For $\lambda \in \C$, we have:

\(\ds \norm {\map \theta \lambda}\) \(=\) \(\ds \norm {\lambda {\mathbf 1}_A}\)
\(\ds \) \(=\) \(\ds \cmod \lambda \norm { {\mathbf 1}_A}\) Norm Axiom $\text N 2$: Positive Homogeneity
\(\ds \) \(=\) \(\ds \cmod \lambda\) Definition of Unital Normed Algebra

Hence $\theta$ is a isometry.

It remains to show that $\theta$ is surjective.

Let $x \in A$.

From Spectrum of Element of Banach Algebra is Non-Empty: Corollary, we have $\map {\sigma_A} x \ne \O$ where $\map {\sigma_A} x$ is the spectrum of $x$ in $A$.

Let $\lambda \in \map {\sigma_A} x$.

Then $\lambda {\mathbf 1}_A - x \in A \setminus \map G A = \set { {\mathbf 0}_A}$.

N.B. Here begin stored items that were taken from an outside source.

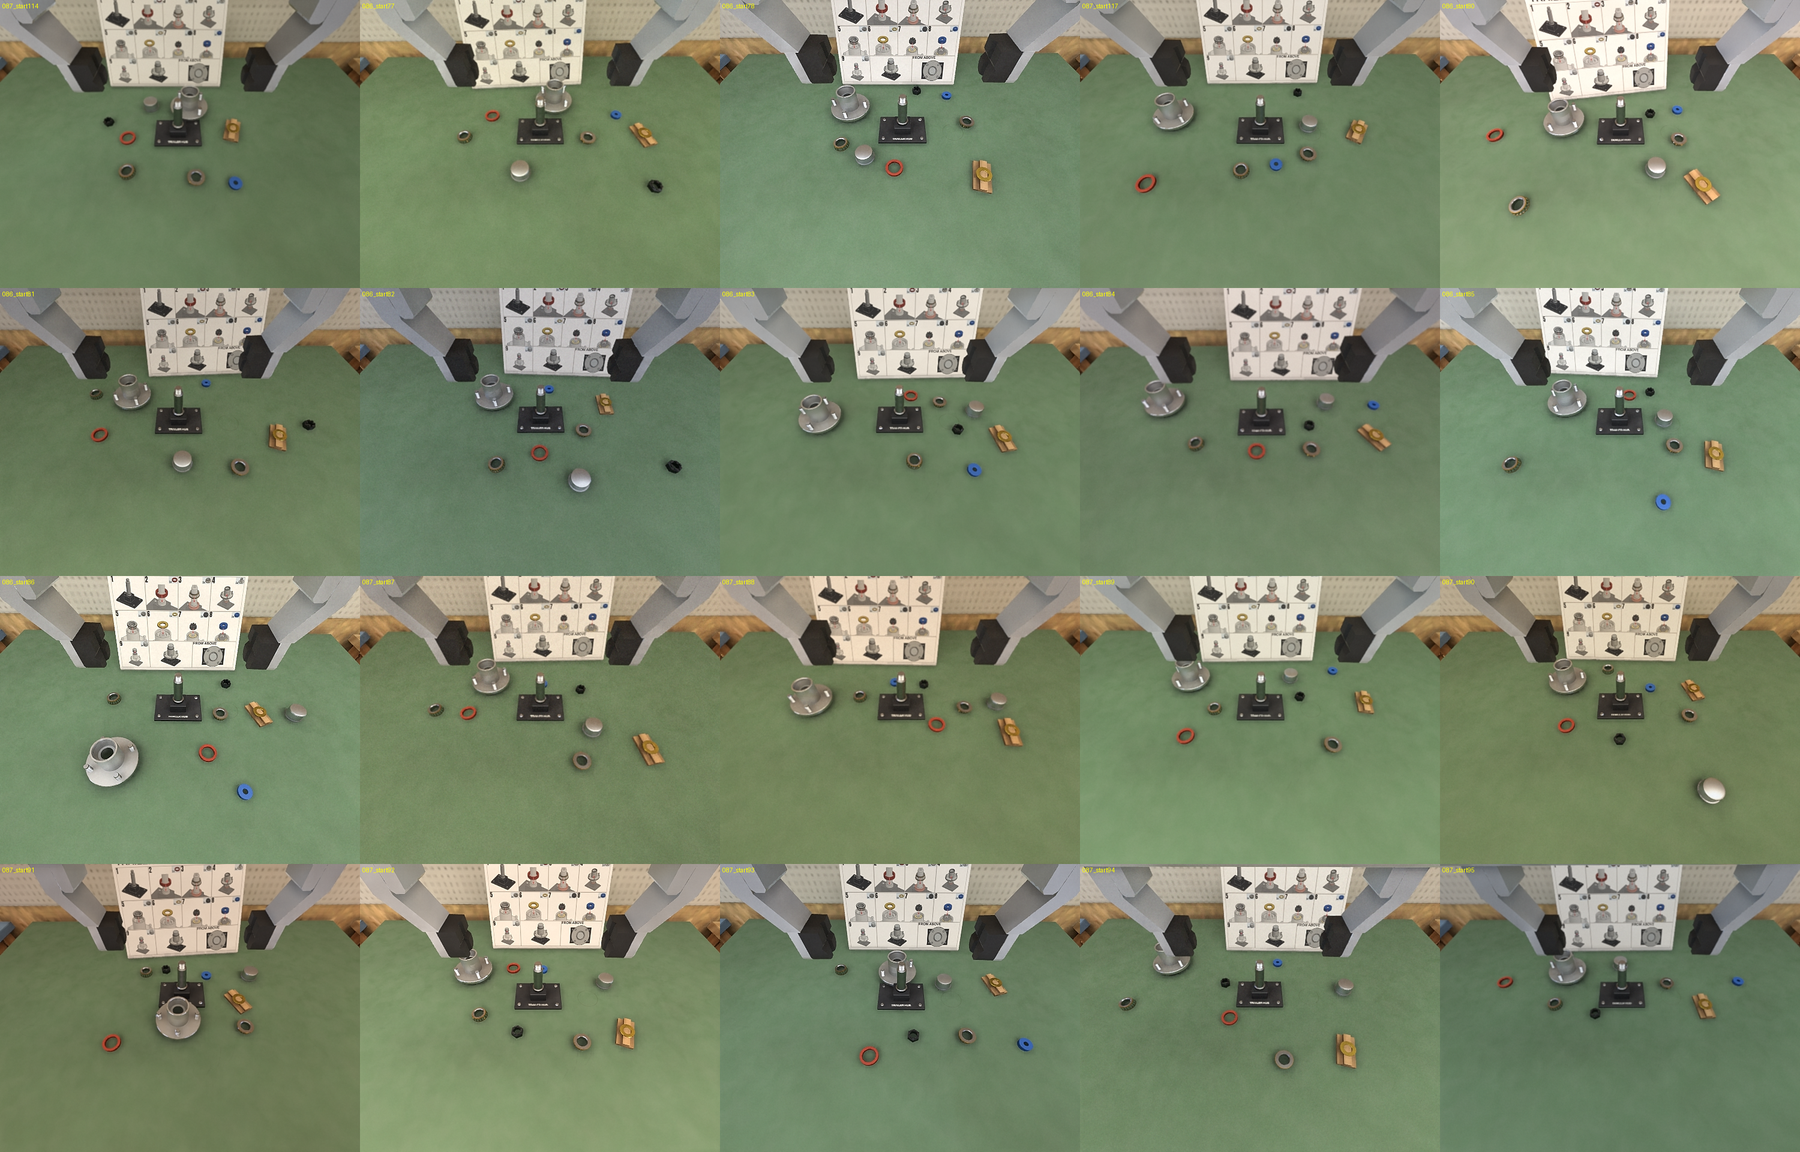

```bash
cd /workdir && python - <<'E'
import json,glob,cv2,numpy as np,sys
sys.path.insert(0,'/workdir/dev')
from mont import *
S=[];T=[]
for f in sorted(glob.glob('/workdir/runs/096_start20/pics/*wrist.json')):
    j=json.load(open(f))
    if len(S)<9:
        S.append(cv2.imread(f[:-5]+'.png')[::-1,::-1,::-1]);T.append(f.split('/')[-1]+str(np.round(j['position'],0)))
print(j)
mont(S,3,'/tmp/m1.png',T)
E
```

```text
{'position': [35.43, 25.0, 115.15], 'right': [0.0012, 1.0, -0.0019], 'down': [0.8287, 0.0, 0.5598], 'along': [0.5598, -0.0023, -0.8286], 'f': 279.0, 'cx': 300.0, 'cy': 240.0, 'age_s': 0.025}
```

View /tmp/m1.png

Hence we have $x = \lambda {\mathbf 1}_A = \map \theta \lambda$.

That is, $x \in \Img \theta$.

So $\theta$ is surjective.

So $\theta$ is an isometric isomorphism onto $\C$.

Hence $A$ is isometrically isomorphic to $\C$.

$\blacksquare$


Source of Name

This entry was named for Stanisław Mieczysław Mazur and Israel Moiseevich Gelfand.